発注者および受注者の資本金の額によっては、検収手続きについて下請法が適用されることがあります。

下請法が適用される場合、理不尽な理由で検収不合格とすることは、発注者の下請法違反に当たる可能性があるので注意が必要です。

ムートン

下請法の詳細については、以下の記事を併せて参照ください。

下請法が適用される取引・事業者

下請法が適用されるのは、以下のいずれかに該当する取引であって、各当事者の資本金の額が対応する要件を満たすものです。

①以下の取引
・物品の製造委託
・修理委託
・情報成果物委託(プログラムの作成に限る)
・役務提供委託(運送、物品の倉庫における保管及び情報処理に限る)

<①の資本金要件>
親事業者が3億円超、かつ下請事業者が3億円以下(または個人事業者)
親事業者が1000万円超3億円以下、かつ下請事業者が1000万円以下(または個人事業者)

②以下の取引
・情報成果物委託(プログラムの作成を除く)
・役務提供委託(運送、物品の倉庫における保管および情報処理を除く)

<②の資本金要件>
親事業者が5000万円超、かつ下請事業者が5000万円以下(または個人事業者)
親事業者が1000万円超5000万円以下、かつ下請事業者が1000万円以下(または個人事業者)

検収時に注意すべき下請法のルール

下請法が適用される取引について、親事業者(発注者)は、検収手続きに関して以下のルールに注意ください。

受領拒否の禁止(同法4条1項1号)
受注者の責に帰すべき理由がないのに、納品物の受領を拒んではいけません。

下請代金の支払遅延の禁止(同項2号)
下請代金(報酬)は、納品日から60日以内に定めた支払期日までに、全額支払う必要があります。
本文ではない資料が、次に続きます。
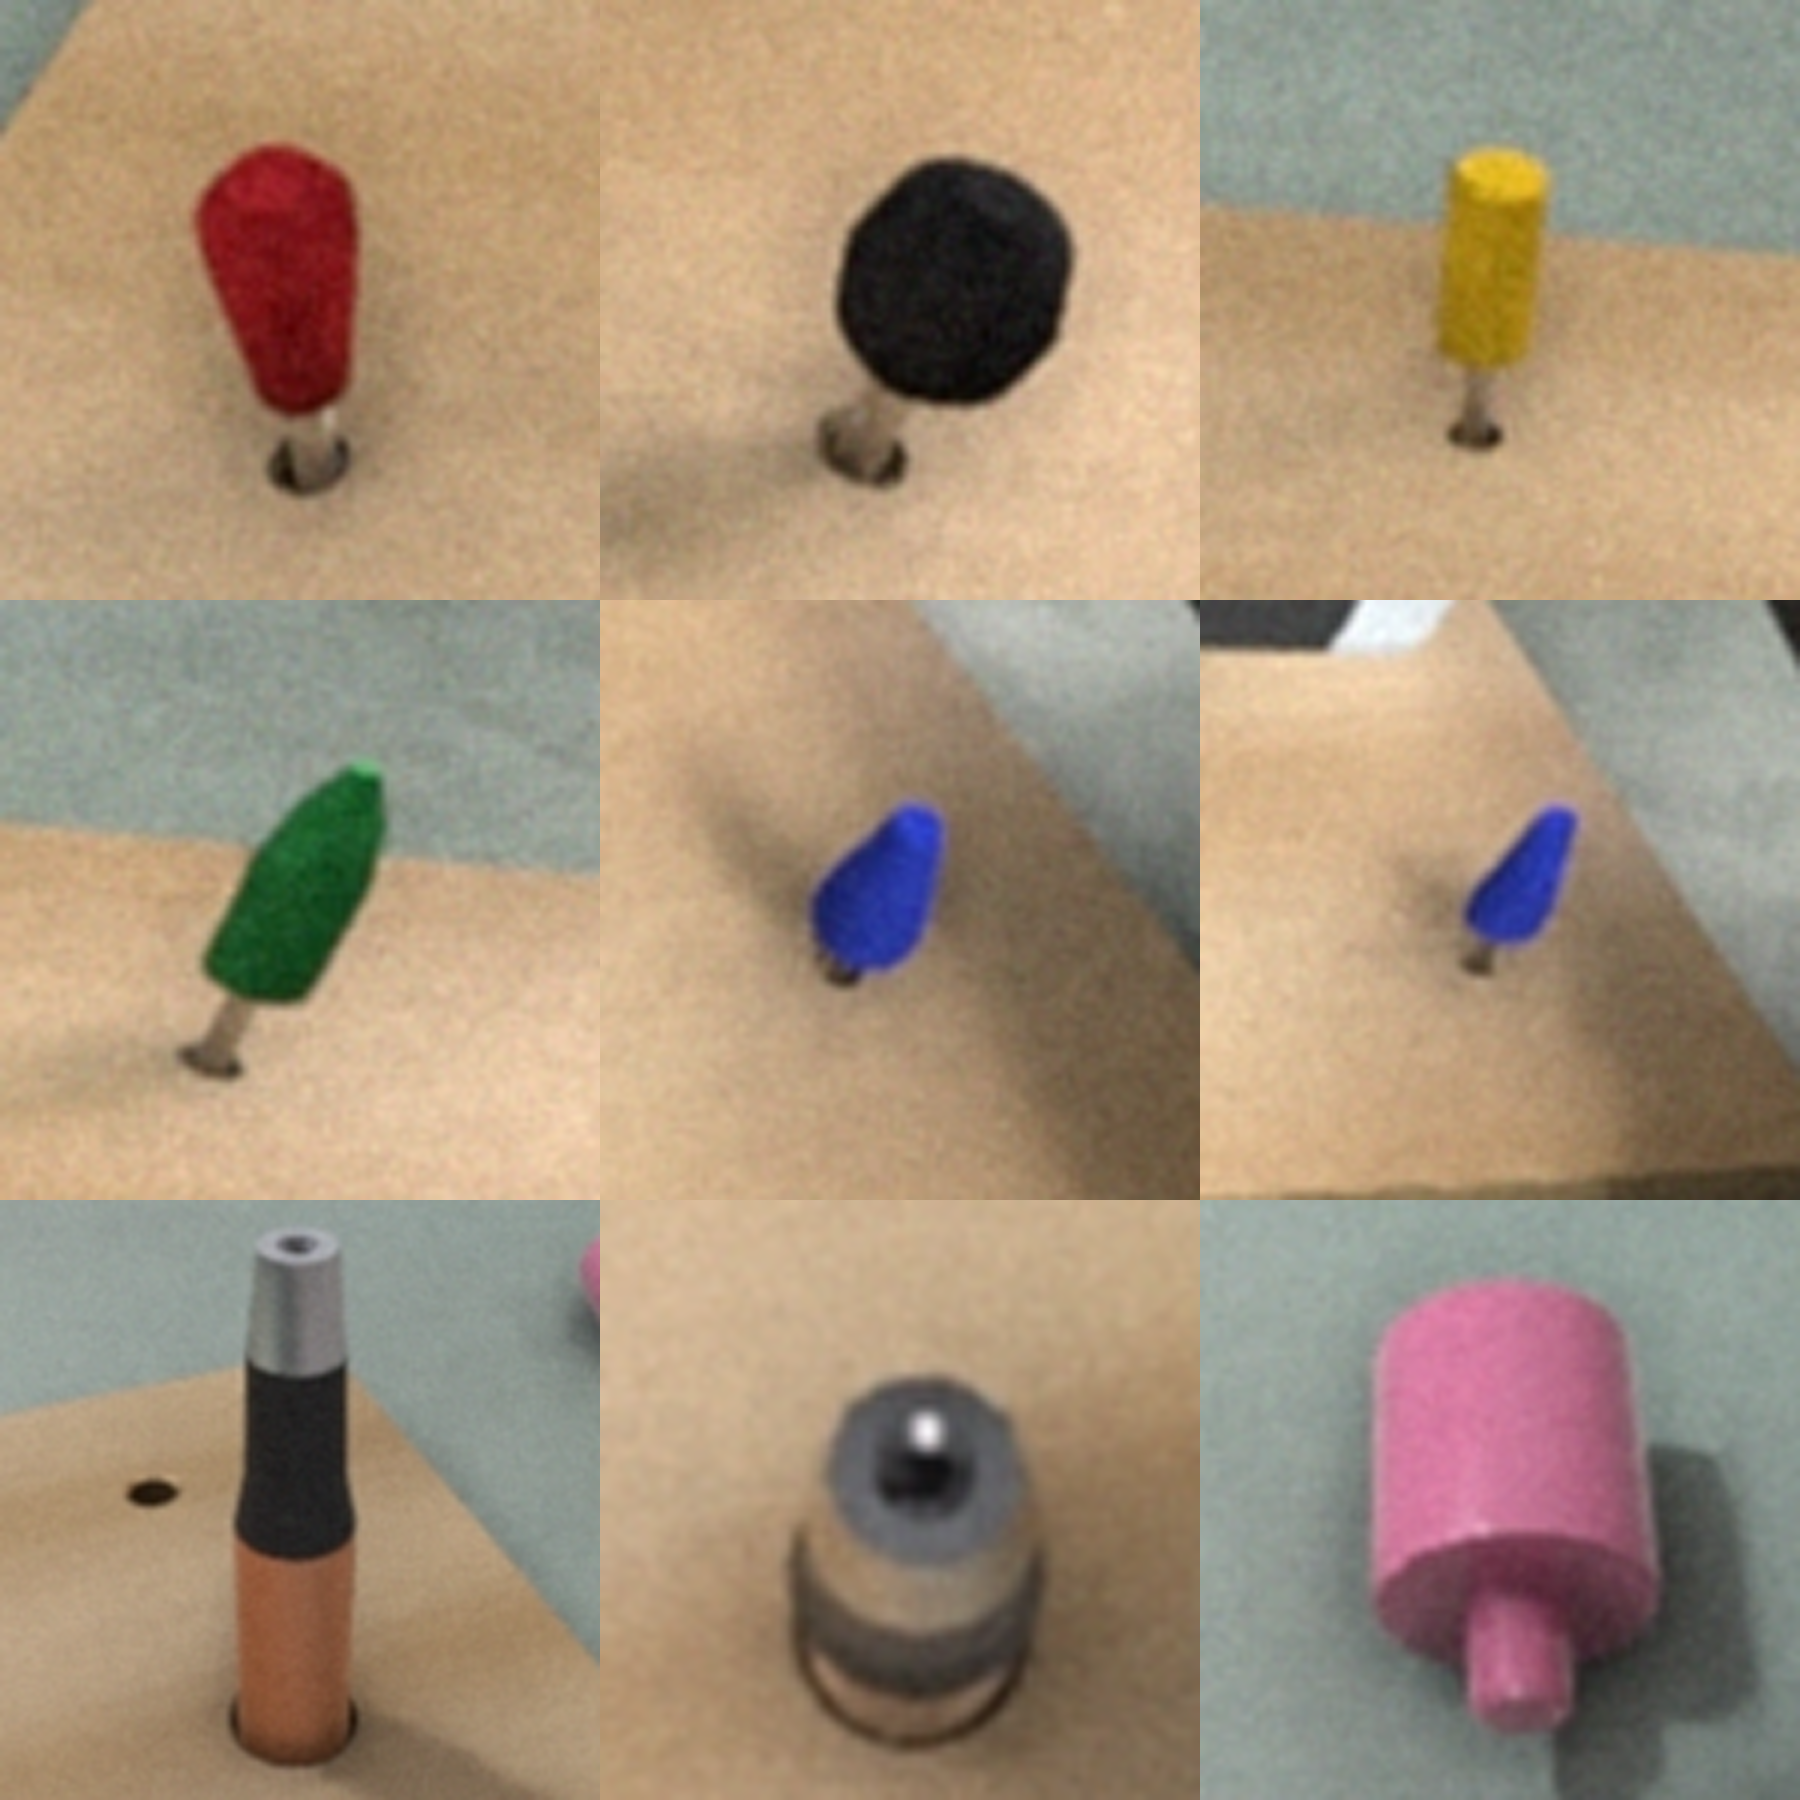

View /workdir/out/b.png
検収が完了していなくても、支払期日が到来すれば報酬を支払わなければなりません。

下請代金の減額の禁止(同項3号)
受注者の責に帰すべき理由がないのに、発注時に定めた下請代金(報酬)を減額してはいけません。理不尽な理由で検収不合格として、発注者の独断で報酬を減額すると、下請法違反に該当する可能性が高いです。

返品の禁止(同項4号)
受注者の責に帰すべき理由がないのに、納品物を受注者に返品してはいけません。理不尽な理由で検収不合格として納品物を返品すると、下請法違反に該当する可能性が高いです。

不当な給付内容の変更および不当なやり直しの禁止(同条2項4号)
受注者の責に帰すべき理由がないのに、納品前に納品内容を変更させ、または納品のやり直しをさせてはいけません。発注後に納品内容や検収基準を変えたり、理不尽な理由で検収不合格にしたりすると、下請法違反に該当する可能性が高いです。